Shih Yung Chun himself is like a dignified French bulldog as well. He is organized, intelligent and muscular; he tidies up his working and living space in a systematic way. Even Dou-dou knows to maintain the environment neat to make him proud. Shih Yung Chun's compulsive finickiness is reflected on his works. He is never hurried yet not slow; his works are dramatic but not exaggerated. Although he is trying hard to reach the high standards he set up for himself, he always looks carefree, relaxed, pretending to be cool.

Dogs like to possess real things. If a dog wanted a bone, it wants the real bone that could be able to chew. It doesn't want a photo of bone, nor a slip of paper written "B-O-N-E." As for Dou-dou, she often got a used toothbrush from her master. Never mind this, it's just for chewing, no need to fuss.

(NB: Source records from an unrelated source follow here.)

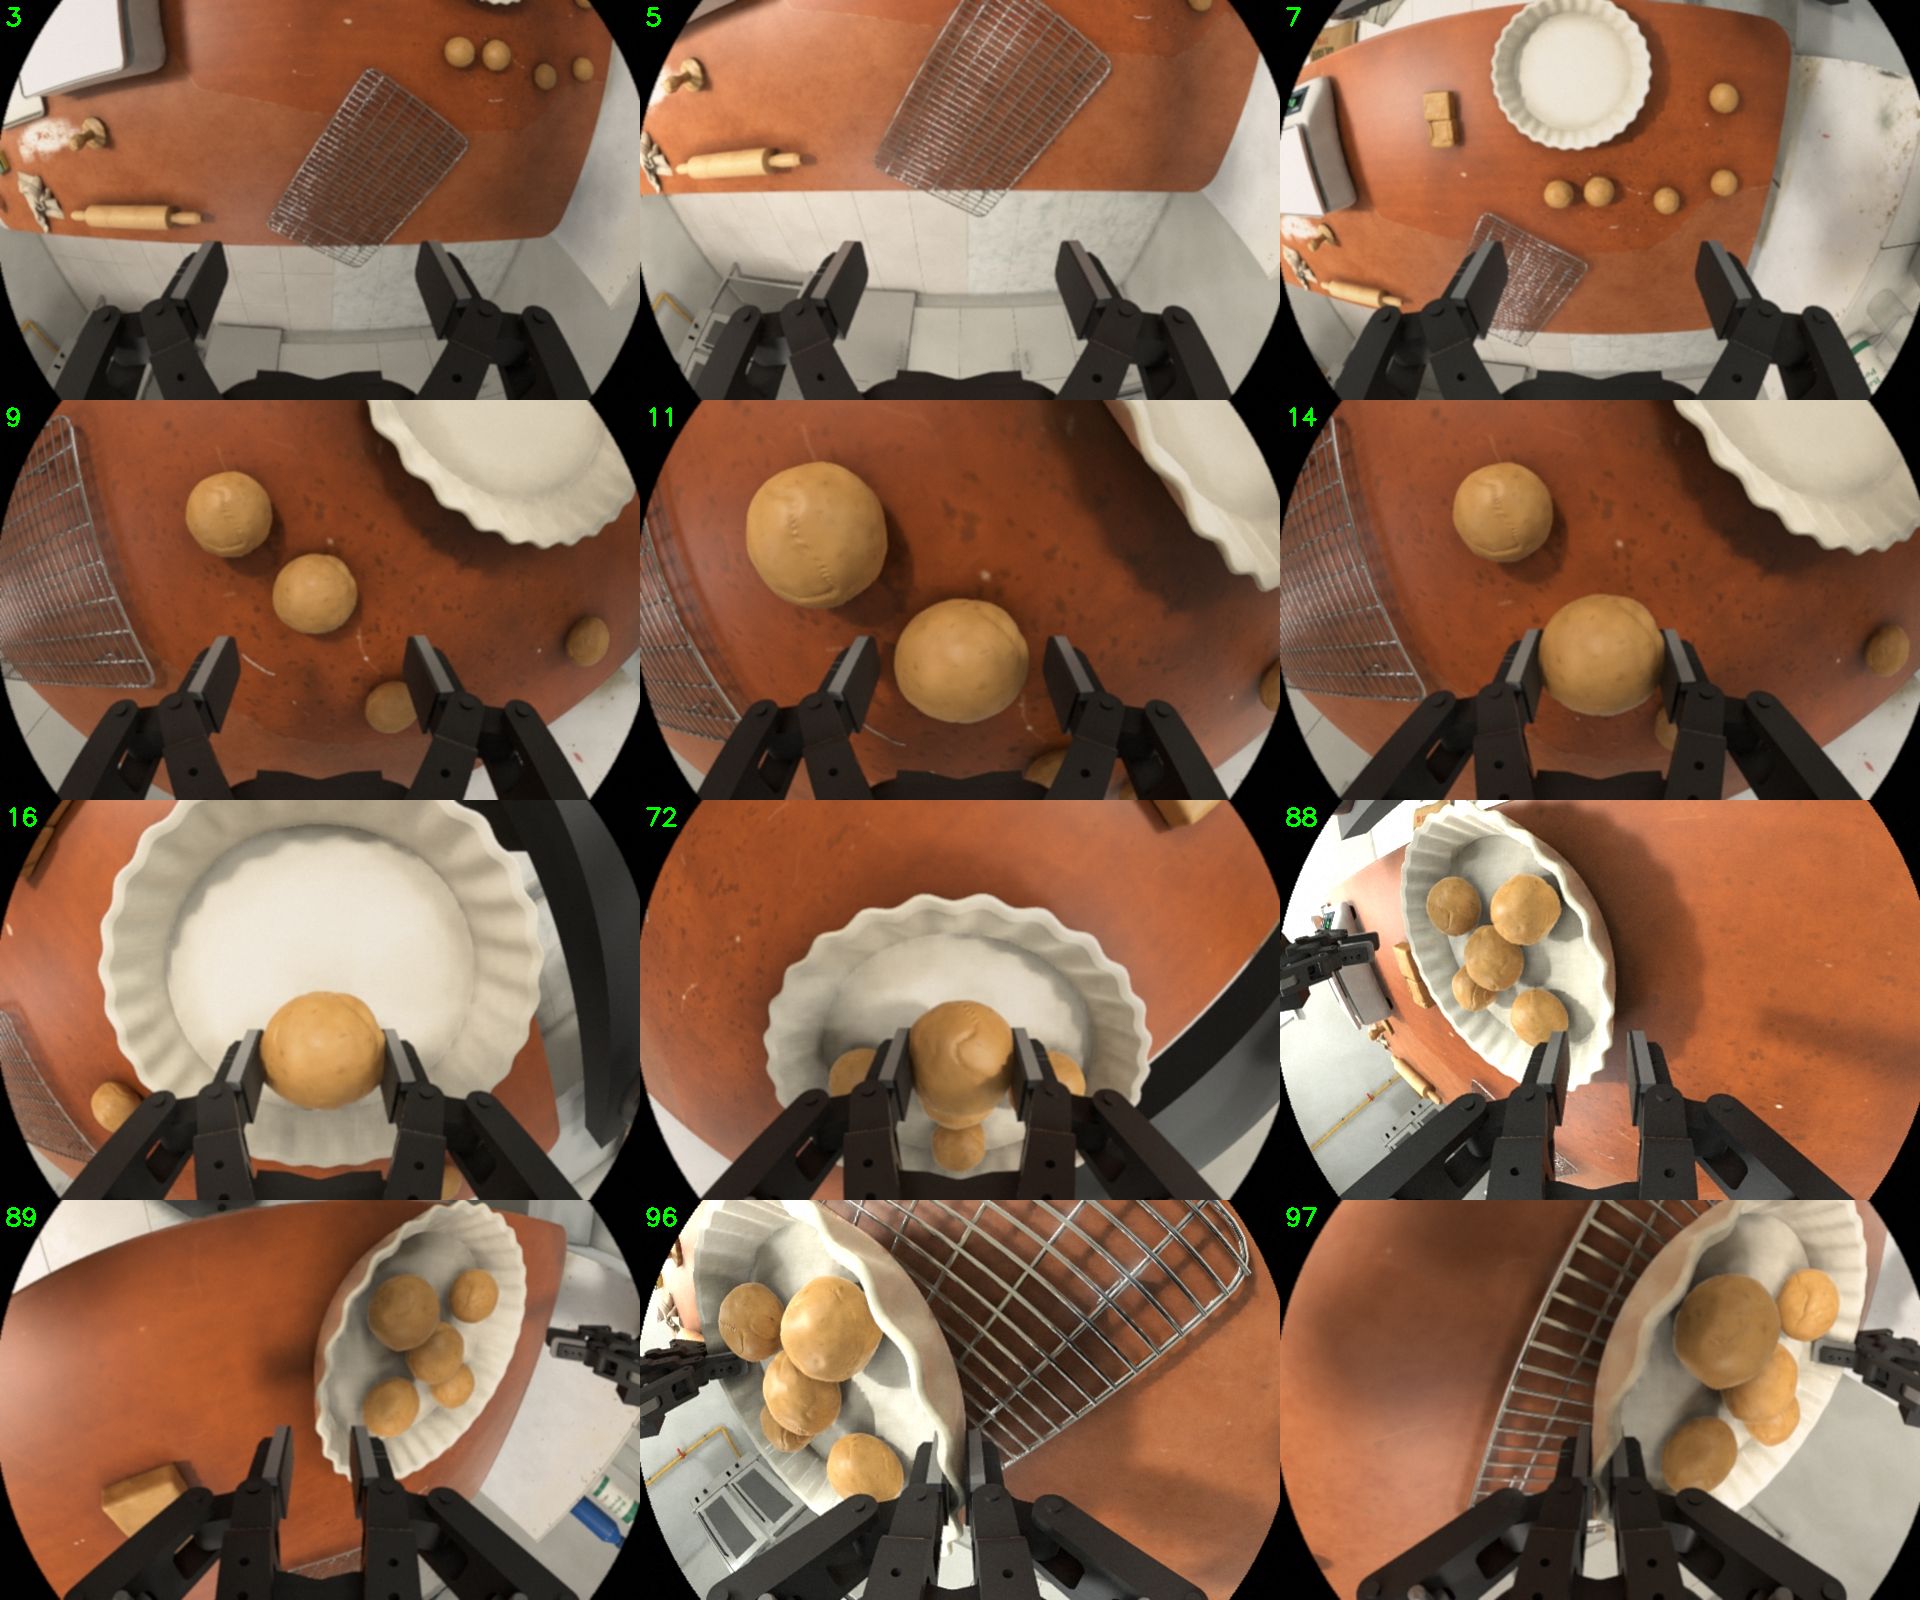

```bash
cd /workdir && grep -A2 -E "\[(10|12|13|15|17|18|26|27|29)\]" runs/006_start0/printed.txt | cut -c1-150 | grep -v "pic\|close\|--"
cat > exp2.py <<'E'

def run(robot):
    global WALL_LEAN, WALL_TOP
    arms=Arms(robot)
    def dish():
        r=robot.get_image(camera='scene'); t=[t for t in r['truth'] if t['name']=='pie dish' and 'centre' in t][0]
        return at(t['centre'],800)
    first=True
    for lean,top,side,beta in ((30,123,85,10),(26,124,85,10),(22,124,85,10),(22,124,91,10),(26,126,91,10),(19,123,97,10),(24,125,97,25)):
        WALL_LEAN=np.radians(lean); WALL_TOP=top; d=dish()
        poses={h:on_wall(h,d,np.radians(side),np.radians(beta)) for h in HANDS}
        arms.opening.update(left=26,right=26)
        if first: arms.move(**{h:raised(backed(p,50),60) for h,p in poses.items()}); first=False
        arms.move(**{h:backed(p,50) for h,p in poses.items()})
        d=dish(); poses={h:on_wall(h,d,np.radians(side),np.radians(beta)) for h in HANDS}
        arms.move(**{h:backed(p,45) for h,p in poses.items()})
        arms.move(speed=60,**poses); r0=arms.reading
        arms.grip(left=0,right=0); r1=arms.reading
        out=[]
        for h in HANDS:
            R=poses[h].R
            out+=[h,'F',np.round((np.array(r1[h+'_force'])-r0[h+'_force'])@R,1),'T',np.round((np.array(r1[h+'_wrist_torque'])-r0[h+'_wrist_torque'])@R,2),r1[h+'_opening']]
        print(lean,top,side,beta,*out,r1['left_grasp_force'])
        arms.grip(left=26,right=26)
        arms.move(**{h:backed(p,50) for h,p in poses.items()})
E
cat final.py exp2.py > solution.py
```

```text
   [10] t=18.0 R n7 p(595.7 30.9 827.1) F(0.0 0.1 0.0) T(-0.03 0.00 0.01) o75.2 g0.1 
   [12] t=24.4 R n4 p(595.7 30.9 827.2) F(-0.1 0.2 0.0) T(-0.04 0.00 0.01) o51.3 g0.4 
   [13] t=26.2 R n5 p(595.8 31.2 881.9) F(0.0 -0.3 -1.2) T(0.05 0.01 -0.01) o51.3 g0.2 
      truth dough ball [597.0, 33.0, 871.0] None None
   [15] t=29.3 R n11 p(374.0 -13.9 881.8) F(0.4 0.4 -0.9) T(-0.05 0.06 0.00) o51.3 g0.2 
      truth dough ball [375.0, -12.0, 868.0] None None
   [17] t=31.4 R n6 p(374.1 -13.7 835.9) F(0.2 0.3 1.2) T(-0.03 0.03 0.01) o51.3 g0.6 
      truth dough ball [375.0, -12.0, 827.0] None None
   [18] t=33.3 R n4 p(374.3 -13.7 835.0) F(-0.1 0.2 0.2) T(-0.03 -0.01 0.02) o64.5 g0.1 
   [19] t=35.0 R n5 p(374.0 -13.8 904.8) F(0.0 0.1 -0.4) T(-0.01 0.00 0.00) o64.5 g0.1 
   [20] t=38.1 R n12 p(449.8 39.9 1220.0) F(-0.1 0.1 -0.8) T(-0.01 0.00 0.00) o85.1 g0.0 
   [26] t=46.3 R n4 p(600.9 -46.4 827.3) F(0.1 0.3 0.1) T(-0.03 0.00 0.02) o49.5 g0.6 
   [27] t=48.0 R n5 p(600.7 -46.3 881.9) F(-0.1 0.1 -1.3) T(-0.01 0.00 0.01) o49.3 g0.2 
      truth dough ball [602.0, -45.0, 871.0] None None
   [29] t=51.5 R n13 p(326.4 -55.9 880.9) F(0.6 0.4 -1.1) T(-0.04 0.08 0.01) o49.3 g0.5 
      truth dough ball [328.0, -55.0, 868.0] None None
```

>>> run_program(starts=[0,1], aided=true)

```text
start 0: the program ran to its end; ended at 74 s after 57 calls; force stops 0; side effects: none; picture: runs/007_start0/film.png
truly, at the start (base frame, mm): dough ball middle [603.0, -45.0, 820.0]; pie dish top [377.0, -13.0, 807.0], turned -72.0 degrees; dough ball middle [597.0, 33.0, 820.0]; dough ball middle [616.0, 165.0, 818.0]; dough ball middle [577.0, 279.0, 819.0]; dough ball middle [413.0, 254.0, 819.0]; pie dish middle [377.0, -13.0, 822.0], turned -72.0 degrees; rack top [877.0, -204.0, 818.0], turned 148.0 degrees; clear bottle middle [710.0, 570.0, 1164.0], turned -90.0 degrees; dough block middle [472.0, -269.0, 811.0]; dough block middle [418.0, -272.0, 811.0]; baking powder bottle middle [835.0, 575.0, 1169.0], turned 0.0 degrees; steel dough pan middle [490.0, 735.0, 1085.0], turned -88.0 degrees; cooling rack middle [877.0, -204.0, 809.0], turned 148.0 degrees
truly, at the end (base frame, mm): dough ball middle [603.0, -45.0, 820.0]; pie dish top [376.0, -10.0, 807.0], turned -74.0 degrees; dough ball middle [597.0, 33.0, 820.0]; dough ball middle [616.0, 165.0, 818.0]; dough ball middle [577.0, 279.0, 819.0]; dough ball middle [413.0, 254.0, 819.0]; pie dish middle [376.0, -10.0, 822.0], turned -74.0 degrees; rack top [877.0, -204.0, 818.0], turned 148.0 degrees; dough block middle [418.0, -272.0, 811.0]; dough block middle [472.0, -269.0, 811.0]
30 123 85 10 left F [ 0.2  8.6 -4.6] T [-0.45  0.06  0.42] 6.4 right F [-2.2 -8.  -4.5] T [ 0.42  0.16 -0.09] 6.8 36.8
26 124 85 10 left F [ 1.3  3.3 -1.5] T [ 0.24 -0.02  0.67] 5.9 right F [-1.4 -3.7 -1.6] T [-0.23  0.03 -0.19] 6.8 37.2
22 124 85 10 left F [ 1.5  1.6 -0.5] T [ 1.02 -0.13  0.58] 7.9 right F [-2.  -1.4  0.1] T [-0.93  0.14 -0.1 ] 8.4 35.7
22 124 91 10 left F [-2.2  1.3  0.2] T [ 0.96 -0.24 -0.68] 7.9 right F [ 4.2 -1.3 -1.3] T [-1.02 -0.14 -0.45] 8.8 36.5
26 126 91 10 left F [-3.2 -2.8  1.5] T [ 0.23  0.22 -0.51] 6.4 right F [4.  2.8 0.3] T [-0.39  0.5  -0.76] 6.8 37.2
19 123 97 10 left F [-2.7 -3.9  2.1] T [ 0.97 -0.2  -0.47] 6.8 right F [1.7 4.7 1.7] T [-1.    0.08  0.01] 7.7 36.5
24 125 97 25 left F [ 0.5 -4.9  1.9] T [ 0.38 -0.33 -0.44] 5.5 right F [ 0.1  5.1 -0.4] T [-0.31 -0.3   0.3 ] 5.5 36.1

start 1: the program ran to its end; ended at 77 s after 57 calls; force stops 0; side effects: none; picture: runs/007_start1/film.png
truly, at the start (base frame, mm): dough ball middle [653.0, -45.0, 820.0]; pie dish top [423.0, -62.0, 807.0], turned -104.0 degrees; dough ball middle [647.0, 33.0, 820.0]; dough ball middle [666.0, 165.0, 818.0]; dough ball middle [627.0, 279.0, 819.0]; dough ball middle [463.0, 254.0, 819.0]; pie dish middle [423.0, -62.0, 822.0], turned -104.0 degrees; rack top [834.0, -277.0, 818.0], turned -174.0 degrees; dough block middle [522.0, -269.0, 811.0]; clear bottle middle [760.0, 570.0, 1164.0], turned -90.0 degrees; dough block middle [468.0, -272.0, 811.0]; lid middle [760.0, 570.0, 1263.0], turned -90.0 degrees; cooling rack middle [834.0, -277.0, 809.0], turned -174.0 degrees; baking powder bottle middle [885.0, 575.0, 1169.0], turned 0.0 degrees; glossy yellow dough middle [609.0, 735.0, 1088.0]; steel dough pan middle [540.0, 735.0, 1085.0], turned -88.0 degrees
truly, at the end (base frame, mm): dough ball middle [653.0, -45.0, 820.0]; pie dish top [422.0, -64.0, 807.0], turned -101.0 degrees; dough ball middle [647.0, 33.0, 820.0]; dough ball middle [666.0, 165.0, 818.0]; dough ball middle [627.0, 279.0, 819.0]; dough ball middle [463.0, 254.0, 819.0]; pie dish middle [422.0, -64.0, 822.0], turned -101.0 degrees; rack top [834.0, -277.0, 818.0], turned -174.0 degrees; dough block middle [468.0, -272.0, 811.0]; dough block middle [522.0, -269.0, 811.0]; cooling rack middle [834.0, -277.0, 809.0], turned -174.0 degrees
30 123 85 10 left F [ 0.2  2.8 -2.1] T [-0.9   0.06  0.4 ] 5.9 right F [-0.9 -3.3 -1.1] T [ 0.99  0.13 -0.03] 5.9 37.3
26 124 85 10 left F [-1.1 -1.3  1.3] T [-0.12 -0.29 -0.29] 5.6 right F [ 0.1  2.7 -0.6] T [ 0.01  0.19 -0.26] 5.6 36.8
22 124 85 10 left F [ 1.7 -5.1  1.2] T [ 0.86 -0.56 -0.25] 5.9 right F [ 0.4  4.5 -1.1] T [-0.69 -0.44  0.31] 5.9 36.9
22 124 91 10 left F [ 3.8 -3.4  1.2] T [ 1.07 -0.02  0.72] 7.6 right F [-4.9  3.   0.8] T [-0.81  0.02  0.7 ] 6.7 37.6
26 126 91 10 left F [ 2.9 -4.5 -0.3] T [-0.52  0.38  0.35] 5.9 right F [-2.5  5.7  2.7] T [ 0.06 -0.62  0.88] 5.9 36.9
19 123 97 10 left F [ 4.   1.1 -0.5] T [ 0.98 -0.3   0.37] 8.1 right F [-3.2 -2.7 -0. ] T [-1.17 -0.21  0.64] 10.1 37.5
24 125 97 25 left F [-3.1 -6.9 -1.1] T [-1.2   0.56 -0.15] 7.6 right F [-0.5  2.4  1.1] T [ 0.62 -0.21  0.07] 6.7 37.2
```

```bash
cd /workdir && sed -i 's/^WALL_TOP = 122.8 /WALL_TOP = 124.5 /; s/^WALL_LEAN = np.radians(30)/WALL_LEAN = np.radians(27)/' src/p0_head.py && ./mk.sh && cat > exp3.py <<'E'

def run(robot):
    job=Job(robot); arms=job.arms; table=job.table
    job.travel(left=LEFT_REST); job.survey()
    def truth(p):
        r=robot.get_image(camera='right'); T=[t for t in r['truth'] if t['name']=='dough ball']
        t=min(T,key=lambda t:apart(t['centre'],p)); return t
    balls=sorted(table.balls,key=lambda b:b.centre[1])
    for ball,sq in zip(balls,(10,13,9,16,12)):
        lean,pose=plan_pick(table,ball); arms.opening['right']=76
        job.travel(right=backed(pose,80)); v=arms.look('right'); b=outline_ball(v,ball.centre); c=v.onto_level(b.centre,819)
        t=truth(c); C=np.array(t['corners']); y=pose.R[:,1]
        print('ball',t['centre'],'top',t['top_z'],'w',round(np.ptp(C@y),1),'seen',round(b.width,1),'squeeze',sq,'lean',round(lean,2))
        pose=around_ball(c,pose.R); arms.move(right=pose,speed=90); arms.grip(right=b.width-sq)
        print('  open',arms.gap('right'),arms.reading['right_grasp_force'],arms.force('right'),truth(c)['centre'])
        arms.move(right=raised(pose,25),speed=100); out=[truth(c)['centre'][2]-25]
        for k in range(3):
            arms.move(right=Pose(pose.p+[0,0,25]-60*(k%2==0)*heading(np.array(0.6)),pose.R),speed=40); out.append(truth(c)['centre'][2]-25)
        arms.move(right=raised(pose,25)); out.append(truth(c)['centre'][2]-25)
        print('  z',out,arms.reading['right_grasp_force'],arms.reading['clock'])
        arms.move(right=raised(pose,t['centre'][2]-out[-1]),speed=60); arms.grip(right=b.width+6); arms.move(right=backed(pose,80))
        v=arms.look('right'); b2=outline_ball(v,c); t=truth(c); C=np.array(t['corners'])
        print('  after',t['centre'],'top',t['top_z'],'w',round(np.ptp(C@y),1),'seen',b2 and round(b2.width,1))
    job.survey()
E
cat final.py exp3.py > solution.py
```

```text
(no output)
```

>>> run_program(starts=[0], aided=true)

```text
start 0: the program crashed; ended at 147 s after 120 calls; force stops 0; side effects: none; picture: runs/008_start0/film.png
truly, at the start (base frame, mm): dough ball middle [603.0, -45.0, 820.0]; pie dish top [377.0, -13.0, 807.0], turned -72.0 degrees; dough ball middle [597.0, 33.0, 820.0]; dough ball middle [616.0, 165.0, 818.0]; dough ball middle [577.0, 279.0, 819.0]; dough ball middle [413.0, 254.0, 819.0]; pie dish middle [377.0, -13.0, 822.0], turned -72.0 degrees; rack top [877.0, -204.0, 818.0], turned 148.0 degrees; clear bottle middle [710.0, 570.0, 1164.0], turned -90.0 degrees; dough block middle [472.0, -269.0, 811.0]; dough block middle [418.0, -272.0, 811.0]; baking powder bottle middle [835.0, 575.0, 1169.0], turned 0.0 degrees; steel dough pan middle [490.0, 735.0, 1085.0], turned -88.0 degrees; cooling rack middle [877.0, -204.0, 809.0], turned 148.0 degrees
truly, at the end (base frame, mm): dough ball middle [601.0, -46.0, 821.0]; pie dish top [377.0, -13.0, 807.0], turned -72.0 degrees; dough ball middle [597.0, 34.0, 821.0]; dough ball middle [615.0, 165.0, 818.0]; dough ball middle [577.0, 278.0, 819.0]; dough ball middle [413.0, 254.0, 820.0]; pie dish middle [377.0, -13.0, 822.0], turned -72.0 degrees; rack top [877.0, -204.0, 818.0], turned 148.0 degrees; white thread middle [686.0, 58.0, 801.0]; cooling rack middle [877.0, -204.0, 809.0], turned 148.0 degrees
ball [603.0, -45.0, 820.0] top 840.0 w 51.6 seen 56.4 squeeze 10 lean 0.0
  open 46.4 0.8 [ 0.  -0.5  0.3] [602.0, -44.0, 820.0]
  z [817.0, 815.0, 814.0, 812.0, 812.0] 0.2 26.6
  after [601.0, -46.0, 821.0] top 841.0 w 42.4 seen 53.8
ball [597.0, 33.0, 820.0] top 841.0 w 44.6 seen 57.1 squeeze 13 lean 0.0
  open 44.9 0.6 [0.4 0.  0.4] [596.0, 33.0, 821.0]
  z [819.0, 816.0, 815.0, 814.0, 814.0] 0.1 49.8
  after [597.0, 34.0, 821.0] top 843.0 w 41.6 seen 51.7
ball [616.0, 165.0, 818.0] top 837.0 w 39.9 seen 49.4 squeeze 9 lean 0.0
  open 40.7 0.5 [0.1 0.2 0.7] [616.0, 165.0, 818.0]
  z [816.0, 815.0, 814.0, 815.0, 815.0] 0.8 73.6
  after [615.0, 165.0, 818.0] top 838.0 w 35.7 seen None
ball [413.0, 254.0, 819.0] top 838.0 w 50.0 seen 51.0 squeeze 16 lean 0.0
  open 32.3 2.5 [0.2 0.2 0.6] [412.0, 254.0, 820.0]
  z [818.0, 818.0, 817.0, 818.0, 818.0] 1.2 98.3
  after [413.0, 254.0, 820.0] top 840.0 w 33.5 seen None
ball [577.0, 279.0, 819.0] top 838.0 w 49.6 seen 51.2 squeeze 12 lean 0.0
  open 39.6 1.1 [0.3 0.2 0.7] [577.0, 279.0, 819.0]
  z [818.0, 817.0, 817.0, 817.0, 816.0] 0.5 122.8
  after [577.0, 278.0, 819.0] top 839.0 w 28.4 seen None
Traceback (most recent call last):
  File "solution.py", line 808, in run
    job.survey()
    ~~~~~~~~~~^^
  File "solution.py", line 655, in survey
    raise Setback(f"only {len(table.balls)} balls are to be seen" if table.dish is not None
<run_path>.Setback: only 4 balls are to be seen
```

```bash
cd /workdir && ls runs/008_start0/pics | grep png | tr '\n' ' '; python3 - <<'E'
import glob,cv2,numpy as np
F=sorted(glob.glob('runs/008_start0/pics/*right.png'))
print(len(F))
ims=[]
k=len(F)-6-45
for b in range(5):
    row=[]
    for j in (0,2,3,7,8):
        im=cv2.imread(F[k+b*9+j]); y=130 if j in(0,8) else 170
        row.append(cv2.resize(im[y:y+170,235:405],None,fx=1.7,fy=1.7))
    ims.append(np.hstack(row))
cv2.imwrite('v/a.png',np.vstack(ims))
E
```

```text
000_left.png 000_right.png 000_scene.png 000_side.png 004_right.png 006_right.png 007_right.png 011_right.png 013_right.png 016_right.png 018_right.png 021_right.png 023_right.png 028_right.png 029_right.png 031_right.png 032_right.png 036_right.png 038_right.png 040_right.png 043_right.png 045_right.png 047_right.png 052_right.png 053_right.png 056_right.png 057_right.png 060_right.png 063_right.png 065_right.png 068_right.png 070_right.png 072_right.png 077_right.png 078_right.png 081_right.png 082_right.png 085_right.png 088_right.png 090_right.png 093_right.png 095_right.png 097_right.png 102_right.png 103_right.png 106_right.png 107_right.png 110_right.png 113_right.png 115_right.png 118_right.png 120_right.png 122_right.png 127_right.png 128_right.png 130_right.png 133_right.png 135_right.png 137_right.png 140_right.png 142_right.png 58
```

But the real fussy one is Shih Yung Chun. He insists paint objects, scenes and happenings in real life. When sketching, he looks at the props in his studio over and over again, not just looking at the photos. He earns these nostalgic last century commodities by his hard work on paintings. If possible, he would display the objects in the paintings at the exhibitions.

The average life expectancy of a dog ranges between fifteen to twenty years. That is to say, its life process is quite different with humans. A dog year is equivalent to four human years. According to this progression, an eighteen-year-old dog is probably as old as an eighty-year-old man.

If Shih Yung Chun were a dog, he would be an immortal dog that had lived for thirty-eight years. His age may equal to a super-centenarian born before the 11th Wuchang Uprising. Shih Yung Chun is a young man with an inconsistent old soul. He attempts to look back upon the bizarre and familiar fragments in lives of others and of his own with his unsaturated eyesight.

Life of a Frenchie and a painter may not be some news. However, if you saw Shih Yung Chun's left arm with a half sleeve tattoo, which is the combined portrait of him and Dou-dou, you'll understand how deep the unrequited love is between this man and his dog.